Suponhamos, entretanto, que, um líquido sofra uma redução brusca de temperatura, muito rápida, de modo que não houve tempo suficiente para o arranjo ordenado das partículas (B para E, no gráfico). Assim, chega-se a um líquido super-resfriado, em que não houve possibilidade de formação do arranjo cristalino.
Concomitante a esse resfriamento abrupto do líquido, ocorre um aumento da sua viscosidade.
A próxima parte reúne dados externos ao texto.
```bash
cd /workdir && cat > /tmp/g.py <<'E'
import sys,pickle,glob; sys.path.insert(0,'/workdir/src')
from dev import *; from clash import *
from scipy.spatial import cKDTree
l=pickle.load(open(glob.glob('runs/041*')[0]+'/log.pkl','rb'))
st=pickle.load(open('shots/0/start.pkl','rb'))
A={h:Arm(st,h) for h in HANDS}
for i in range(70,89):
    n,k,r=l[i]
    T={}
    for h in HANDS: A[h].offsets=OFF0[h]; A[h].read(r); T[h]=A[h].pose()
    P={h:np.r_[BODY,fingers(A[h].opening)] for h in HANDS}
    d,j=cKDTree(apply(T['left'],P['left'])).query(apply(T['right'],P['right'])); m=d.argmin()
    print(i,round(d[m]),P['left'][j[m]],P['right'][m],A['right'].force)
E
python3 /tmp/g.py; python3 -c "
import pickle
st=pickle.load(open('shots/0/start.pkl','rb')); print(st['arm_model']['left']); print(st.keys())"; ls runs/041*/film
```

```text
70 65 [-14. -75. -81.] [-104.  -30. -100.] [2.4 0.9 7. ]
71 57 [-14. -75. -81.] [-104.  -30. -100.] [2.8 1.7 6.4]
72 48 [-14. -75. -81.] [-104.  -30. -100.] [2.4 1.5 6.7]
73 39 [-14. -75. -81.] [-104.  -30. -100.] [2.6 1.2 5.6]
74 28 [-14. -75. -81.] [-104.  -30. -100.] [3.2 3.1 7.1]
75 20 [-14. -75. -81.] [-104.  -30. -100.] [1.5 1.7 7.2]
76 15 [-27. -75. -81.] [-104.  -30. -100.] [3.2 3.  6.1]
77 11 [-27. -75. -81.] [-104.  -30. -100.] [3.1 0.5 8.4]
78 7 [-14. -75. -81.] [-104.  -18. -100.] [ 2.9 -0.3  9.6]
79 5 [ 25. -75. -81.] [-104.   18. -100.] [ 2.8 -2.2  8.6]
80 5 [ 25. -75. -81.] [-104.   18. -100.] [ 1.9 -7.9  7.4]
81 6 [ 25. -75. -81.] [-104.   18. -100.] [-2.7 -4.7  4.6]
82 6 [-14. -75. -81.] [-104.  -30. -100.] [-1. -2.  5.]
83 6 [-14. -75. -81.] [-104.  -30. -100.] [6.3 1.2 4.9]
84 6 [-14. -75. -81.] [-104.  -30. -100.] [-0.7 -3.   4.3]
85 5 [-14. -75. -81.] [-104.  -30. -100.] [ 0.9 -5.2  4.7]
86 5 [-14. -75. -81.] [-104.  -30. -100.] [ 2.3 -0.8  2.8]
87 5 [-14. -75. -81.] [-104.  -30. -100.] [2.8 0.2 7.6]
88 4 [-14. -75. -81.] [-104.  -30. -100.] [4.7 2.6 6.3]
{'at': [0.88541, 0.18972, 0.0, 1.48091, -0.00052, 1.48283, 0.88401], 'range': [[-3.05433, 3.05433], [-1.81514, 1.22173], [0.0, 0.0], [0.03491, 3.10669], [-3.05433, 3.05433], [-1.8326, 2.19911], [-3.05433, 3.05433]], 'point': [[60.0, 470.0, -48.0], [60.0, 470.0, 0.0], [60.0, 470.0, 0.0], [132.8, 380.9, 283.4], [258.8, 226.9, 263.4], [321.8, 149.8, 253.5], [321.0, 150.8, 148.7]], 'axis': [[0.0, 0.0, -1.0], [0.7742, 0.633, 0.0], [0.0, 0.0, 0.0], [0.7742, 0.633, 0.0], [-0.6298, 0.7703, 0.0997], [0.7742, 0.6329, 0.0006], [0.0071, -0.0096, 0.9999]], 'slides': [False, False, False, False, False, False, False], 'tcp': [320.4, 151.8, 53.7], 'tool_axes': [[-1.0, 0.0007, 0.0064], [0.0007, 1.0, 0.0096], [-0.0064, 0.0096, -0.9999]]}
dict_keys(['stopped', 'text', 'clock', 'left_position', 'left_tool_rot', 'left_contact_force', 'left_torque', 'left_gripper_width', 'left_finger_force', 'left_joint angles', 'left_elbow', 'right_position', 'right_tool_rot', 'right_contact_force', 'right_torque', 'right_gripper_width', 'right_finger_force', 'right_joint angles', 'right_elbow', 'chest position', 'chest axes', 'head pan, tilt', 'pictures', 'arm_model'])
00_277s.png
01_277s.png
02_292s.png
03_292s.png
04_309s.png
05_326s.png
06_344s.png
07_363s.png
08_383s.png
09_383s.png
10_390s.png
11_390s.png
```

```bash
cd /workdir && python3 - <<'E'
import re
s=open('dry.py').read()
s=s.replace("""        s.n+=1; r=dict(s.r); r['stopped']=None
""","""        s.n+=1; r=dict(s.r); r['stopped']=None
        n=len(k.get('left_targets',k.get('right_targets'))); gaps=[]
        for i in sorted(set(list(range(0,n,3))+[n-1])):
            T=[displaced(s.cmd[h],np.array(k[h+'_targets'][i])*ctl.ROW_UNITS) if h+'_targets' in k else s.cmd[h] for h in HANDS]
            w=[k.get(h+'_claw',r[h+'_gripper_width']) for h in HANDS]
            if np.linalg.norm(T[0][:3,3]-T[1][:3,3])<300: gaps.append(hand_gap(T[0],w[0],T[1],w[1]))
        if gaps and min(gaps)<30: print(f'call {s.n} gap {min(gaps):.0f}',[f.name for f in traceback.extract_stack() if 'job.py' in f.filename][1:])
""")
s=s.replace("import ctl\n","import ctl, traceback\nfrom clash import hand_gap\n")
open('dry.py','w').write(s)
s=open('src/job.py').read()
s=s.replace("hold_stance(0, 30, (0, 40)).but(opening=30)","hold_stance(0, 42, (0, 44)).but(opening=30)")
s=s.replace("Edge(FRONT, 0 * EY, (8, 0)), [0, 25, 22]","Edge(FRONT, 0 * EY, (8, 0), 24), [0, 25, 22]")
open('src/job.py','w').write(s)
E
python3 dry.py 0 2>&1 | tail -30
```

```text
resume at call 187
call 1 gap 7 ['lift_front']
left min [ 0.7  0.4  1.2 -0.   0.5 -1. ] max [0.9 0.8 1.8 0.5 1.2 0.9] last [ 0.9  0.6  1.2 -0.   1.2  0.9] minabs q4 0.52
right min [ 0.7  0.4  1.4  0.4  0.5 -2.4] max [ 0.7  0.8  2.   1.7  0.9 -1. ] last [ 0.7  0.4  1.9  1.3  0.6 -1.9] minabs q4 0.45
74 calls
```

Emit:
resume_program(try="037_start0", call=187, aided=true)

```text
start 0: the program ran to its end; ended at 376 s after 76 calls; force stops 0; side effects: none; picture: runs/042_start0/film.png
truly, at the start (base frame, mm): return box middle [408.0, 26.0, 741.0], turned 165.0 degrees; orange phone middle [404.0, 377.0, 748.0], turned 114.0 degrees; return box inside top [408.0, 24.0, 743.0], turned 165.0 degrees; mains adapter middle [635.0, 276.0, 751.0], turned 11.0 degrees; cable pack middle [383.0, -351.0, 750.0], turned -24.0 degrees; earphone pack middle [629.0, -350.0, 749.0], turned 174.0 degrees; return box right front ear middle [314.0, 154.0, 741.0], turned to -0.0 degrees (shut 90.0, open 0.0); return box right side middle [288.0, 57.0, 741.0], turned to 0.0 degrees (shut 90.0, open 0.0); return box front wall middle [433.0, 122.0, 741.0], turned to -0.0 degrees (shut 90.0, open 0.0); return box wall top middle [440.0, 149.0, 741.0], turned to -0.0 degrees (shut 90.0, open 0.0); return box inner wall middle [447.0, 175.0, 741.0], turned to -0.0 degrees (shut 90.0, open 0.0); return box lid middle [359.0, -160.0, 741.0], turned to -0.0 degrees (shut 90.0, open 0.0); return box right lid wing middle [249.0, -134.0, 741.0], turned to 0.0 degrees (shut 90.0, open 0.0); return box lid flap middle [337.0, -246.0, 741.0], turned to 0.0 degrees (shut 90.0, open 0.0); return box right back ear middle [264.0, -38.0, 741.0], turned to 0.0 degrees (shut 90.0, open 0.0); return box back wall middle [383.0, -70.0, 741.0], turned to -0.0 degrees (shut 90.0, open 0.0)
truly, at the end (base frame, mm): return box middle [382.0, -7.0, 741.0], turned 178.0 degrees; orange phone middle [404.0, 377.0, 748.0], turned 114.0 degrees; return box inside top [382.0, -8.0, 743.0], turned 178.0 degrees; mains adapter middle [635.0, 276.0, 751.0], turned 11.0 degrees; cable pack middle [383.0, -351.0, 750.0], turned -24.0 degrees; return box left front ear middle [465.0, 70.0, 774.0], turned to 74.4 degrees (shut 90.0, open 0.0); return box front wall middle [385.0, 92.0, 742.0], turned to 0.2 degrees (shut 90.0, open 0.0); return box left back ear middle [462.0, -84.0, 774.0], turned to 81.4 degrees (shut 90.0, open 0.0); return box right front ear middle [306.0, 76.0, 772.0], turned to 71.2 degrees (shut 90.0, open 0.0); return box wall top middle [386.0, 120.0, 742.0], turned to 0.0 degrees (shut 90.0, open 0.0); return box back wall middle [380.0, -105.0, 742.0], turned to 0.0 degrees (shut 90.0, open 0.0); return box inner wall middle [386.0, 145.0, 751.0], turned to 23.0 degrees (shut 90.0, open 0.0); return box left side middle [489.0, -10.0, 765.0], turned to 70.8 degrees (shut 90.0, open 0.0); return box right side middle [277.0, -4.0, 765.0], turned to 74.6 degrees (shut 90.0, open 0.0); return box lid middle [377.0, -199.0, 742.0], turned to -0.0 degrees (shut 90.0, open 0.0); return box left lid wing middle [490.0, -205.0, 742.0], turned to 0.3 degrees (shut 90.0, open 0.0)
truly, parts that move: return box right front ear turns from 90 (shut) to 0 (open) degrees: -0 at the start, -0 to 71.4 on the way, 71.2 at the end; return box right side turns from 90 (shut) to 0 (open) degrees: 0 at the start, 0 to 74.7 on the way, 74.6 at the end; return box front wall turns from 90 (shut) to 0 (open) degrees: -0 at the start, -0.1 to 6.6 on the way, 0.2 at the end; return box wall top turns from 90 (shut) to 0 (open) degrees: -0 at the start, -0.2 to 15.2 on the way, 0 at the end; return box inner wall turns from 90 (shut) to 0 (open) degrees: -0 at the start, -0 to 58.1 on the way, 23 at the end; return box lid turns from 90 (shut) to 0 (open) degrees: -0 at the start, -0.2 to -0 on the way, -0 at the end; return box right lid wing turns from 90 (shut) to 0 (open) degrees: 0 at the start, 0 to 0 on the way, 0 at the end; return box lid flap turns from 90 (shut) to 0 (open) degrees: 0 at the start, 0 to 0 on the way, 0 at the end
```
Chega-se a um ponto em que a viscosidade é tão alta, que uma movimentação de moléculas é praticamente impossível. A partir desse momento, o material ainda apresenta a característica estrutural do líquido (moléculas amontoadas de forma aleatória, sem um arranjo definido), mas passa a se comportar de maneira muito semelhante a um sólido cristalino.
Esse fenômeno que foi descrito acima é a transição vítrea (ponto E, no gráfico). Essa transição vítrea ocorrerá em uma temperatura específica (TTV, no gráfico), de modo que, acima dela, o material irá se comportar como um líquido, mas, abaixo dela, ele se comportará como um sólido, sendo o vidro que conhecemos.
Veja também: Afinal, o vidro é líquido ou sólido?
Matéria-prima do vidro
Não existe uma única matéria-prima para o vidro, uma vez que materiais vítreos podem ter composições químicas distintas, até porque vidros não obedecem às proporções estequiométricas. Dessa forma, os vidros são divididos em três grupos químicos:
- inorgânicos,
- orgânicos e
- metálicos.
Os vidros inorgânicos são maioria e cada grupo específico recebe seu nome em função da substância de composição majoritária. Dentro dos vidros inorgânicos, destacam-se os vidros óxidos, sendo o mais comum e importante, por conta de suas aplicações históricas, o vidro silicato cujo componente majoritário é o SiO2.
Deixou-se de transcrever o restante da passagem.